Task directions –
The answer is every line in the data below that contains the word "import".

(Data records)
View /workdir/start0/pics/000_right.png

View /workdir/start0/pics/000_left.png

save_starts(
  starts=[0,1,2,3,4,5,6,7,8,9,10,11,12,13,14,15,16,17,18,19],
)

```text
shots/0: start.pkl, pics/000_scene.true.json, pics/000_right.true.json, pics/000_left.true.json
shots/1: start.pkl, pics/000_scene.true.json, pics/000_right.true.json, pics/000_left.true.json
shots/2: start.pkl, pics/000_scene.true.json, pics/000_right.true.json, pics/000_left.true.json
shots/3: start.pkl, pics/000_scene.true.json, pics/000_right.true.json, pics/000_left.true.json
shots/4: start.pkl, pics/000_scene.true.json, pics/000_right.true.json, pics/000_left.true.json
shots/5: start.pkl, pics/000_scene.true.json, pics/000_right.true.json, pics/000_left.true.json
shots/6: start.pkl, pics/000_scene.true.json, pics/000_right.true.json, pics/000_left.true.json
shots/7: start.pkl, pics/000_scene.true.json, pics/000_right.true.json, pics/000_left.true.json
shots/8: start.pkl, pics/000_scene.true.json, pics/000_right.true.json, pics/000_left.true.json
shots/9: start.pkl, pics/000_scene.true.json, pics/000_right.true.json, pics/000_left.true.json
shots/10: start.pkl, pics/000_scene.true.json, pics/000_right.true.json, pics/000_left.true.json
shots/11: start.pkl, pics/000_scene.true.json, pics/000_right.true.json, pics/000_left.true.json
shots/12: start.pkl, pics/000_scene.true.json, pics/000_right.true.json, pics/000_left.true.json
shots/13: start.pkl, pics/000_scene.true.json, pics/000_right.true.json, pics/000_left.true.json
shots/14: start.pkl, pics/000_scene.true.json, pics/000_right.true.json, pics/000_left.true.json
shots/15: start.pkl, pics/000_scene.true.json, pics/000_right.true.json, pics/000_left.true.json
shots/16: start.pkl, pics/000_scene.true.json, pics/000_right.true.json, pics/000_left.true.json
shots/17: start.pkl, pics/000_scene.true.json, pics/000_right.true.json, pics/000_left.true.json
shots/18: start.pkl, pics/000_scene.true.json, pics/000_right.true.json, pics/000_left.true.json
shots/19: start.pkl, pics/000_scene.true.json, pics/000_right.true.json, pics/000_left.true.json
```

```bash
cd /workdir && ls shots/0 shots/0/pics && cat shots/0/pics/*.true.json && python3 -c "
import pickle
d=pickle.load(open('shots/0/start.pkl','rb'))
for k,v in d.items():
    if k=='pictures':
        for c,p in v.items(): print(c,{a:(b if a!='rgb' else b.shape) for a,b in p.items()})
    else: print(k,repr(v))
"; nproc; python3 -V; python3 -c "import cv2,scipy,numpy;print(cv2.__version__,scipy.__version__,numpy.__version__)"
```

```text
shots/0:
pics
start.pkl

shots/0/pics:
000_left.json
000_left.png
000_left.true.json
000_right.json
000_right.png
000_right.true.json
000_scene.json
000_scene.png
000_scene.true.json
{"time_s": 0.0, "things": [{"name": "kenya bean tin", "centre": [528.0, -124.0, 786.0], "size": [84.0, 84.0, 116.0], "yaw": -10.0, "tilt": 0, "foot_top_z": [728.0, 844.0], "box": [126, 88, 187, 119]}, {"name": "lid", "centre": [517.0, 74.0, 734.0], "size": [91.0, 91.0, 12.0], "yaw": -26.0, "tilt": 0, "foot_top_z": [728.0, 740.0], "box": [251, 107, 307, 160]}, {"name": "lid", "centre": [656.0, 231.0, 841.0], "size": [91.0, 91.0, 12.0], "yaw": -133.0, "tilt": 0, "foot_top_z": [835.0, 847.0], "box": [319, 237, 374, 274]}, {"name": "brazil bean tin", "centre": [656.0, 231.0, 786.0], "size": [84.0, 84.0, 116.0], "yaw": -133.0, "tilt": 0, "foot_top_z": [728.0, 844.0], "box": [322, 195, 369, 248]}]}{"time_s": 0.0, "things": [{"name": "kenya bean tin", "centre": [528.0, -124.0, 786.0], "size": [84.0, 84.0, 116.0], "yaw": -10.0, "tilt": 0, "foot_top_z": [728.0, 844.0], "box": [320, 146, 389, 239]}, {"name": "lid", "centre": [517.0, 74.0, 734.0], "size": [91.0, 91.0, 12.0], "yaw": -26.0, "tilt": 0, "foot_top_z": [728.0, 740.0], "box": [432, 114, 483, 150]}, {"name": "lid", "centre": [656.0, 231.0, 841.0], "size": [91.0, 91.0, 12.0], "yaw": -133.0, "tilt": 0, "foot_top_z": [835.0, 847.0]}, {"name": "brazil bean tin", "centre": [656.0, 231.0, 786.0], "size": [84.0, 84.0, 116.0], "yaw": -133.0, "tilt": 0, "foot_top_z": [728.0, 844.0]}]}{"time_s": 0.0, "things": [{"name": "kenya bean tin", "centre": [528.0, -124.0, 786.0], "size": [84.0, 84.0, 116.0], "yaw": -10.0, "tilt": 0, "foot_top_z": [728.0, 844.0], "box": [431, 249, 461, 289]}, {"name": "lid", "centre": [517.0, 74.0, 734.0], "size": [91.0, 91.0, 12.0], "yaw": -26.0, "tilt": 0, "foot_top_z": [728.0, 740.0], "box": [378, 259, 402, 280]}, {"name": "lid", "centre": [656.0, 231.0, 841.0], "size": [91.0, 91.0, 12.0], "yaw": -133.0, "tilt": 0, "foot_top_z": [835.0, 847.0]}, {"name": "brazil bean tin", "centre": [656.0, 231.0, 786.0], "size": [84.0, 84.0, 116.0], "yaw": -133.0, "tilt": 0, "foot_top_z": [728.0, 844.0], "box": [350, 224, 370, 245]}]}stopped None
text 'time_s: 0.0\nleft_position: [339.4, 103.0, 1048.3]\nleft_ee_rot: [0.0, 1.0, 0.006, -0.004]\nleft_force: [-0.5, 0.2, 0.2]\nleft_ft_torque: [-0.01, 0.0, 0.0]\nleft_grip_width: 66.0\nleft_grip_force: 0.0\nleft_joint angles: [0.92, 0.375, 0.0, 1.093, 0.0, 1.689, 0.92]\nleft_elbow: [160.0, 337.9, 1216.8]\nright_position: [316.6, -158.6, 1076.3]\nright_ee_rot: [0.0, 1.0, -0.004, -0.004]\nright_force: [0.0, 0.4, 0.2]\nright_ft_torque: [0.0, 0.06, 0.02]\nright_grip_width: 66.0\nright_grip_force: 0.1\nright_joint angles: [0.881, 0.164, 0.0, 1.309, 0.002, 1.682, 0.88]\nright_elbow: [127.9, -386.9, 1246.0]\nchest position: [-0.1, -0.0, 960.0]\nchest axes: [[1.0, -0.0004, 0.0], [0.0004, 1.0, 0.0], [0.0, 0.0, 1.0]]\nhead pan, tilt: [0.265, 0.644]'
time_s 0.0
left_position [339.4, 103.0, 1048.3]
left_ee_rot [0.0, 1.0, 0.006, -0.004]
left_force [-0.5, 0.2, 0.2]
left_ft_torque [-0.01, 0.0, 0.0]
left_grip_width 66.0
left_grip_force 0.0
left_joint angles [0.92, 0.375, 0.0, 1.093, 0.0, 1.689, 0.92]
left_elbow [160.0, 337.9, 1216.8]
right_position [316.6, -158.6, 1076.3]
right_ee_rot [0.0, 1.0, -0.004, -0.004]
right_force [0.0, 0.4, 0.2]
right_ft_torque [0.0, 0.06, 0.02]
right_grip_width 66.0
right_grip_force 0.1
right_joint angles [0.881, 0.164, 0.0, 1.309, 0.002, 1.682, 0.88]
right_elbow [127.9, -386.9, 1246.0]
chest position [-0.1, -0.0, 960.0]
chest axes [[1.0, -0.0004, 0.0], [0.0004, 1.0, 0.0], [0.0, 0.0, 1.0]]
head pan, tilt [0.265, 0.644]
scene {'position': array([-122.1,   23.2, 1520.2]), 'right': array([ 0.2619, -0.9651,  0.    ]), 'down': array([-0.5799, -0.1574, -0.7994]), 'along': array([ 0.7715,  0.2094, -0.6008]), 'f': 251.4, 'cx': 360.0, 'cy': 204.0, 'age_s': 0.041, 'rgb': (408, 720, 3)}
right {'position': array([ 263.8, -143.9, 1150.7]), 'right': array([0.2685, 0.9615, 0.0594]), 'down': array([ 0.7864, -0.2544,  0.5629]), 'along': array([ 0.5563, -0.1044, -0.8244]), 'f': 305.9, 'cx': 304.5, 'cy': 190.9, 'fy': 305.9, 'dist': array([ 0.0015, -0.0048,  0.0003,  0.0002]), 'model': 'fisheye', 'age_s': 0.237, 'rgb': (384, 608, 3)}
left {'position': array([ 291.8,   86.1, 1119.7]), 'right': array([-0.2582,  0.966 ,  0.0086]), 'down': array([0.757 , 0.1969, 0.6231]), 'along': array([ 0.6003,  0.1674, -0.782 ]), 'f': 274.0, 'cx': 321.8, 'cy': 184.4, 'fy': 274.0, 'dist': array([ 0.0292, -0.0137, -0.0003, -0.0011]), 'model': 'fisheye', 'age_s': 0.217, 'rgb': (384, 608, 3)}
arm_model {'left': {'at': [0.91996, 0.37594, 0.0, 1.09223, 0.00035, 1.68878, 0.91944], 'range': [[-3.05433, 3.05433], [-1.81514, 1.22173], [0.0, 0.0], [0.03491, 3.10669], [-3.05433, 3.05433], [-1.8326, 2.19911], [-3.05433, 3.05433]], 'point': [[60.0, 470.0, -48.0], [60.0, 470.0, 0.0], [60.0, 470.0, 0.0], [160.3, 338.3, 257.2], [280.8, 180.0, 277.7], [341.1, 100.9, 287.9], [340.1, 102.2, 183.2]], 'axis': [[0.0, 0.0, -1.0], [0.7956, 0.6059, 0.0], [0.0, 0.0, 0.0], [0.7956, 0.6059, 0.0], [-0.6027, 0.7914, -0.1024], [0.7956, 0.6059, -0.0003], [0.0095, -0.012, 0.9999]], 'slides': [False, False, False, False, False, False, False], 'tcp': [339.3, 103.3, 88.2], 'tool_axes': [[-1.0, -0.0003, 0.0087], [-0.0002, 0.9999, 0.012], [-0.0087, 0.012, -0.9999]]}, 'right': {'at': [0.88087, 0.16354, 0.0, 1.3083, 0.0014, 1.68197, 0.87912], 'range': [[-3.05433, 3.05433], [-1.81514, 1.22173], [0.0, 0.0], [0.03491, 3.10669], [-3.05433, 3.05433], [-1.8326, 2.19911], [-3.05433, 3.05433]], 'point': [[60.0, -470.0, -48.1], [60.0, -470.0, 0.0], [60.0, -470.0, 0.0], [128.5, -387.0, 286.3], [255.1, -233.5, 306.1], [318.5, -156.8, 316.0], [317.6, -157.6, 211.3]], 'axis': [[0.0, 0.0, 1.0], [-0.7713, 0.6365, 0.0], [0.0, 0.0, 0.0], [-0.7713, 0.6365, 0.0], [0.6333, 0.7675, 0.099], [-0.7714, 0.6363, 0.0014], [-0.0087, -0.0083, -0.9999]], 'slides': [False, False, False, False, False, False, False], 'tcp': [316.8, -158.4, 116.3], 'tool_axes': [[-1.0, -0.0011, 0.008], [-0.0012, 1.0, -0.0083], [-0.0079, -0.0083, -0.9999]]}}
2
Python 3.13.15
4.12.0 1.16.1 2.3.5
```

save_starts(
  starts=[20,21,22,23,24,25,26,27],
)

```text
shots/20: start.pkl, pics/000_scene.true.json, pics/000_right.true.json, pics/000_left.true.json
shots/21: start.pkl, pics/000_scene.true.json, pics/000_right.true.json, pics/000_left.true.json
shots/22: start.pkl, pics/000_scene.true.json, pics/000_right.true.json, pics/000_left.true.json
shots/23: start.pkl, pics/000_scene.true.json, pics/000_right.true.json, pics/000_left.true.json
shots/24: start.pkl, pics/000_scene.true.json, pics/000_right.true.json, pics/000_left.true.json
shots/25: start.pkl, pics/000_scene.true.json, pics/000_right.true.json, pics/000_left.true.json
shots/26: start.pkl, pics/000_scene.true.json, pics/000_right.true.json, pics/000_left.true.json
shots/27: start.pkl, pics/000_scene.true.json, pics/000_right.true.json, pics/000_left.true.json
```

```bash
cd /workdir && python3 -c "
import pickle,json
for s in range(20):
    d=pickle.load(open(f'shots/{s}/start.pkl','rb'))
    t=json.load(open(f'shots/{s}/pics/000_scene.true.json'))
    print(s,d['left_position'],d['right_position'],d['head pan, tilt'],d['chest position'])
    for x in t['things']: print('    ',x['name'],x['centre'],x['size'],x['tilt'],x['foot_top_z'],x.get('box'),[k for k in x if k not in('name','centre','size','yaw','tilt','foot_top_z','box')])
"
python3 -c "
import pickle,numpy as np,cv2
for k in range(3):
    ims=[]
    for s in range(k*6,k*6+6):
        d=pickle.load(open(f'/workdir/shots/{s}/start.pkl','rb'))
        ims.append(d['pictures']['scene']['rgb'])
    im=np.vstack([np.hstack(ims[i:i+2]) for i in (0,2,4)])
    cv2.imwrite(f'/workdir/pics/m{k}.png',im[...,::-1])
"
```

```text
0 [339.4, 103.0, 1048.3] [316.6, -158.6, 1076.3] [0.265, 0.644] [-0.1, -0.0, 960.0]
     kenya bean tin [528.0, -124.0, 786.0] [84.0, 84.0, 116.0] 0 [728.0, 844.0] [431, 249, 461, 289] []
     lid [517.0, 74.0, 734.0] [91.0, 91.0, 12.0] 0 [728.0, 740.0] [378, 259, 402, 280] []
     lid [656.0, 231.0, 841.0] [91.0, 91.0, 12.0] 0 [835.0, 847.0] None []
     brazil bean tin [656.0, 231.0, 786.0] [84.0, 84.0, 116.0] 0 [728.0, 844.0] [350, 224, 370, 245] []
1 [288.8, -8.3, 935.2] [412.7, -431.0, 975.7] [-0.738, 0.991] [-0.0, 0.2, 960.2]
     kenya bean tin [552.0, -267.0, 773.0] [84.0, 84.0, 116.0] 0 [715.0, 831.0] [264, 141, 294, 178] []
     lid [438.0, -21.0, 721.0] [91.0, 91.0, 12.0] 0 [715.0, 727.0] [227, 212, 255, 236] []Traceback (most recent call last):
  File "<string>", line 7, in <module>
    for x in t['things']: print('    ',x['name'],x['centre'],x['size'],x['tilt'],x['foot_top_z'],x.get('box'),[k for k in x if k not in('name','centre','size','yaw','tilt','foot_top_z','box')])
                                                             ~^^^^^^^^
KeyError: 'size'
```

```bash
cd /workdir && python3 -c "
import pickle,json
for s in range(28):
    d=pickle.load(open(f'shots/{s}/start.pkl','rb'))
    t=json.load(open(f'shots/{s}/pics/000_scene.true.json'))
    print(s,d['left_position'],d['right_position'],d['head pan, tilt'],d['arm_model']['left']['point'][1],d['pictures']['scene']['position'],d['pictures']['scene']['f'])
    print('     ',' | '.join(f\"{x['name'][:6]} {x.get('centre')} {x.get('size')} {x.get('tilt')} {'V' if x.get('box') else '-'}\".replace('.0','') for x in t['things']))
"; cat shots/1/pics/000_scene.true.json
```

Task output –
import pickle
"; nproc; python3 -V; python3 -c "import cv2,scipy,numpy;print(cv2.__version__,scipy.__version__,numpy.__version__)"
import pickle,json
import pickle,numpy as np,cv2
import pickle,json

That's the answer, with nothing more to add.